David Frum may not be welcome at NRO anymore, after writing this article. He makes several accurate statements regarding the current Republicans:
Have Republicans absorbed how much trouble their party is in? To the (limited) extent that we do, we tend to to attribute everything to Iraq — as if Katrina, the Schiavo affair, corruption in Congress, and the intensifying irrelevance of our domestic-policy agenda did not exist. And so we demand from our candidates ever more fervent declarations of fealty to an ideology that interests an ever dwindling proportion of the public.
Barring some calamitous mistake by the Democrats (and true, that can never be ruled out from the "war is lost" party), the GOP enters the 2008 election cycle at a serious disadvantage. If we want to win, we have to offer the American voter something fresh and compelling. I think most of us understand that. And yet at the same time we are demanding that our candidates repeat formulas and phrases from two and three decades ago.

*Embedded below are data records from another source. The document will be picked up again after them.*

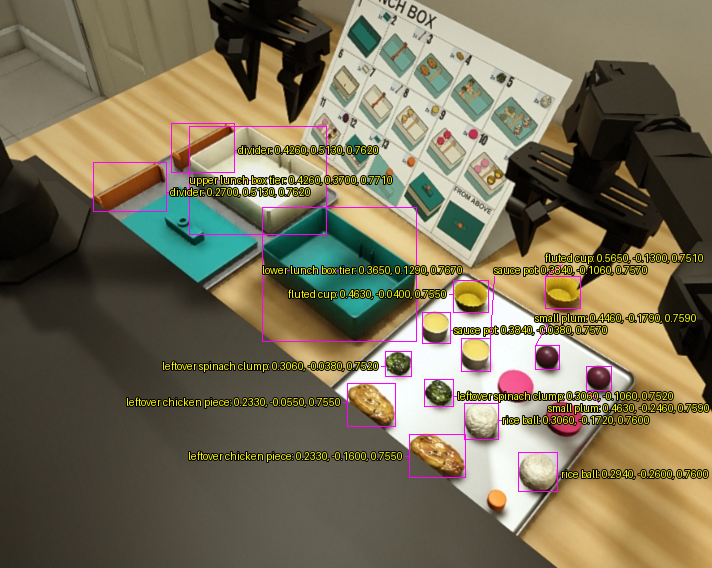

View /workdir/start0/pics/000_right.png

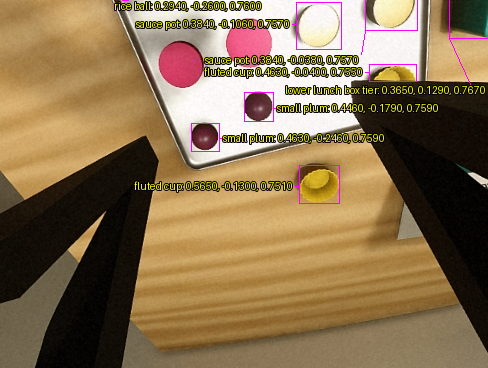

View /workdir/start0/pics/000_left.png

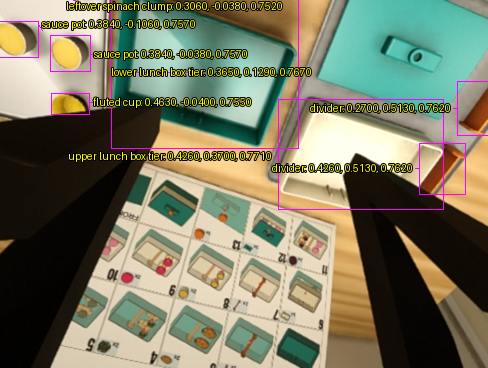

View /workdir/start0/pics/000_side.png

Yes, the GOP needs candidates to display higher-quality leadership than they have exhibited till now. But if we want higher-quality leadership, maybe we also need higher-quality followership.
Big emphasis on that last part (my italics and color). If Republicans want to become Conservatives again, the quality of the followership must improve. We know that the leaders will just tell us what they think we want to hear anyway, so we should make sure that they think we want to hear a better message. The highly-decorated, yet boring-as-hell candidates that the Republicans have put up for the 2008 election show that they have not yet heard this message.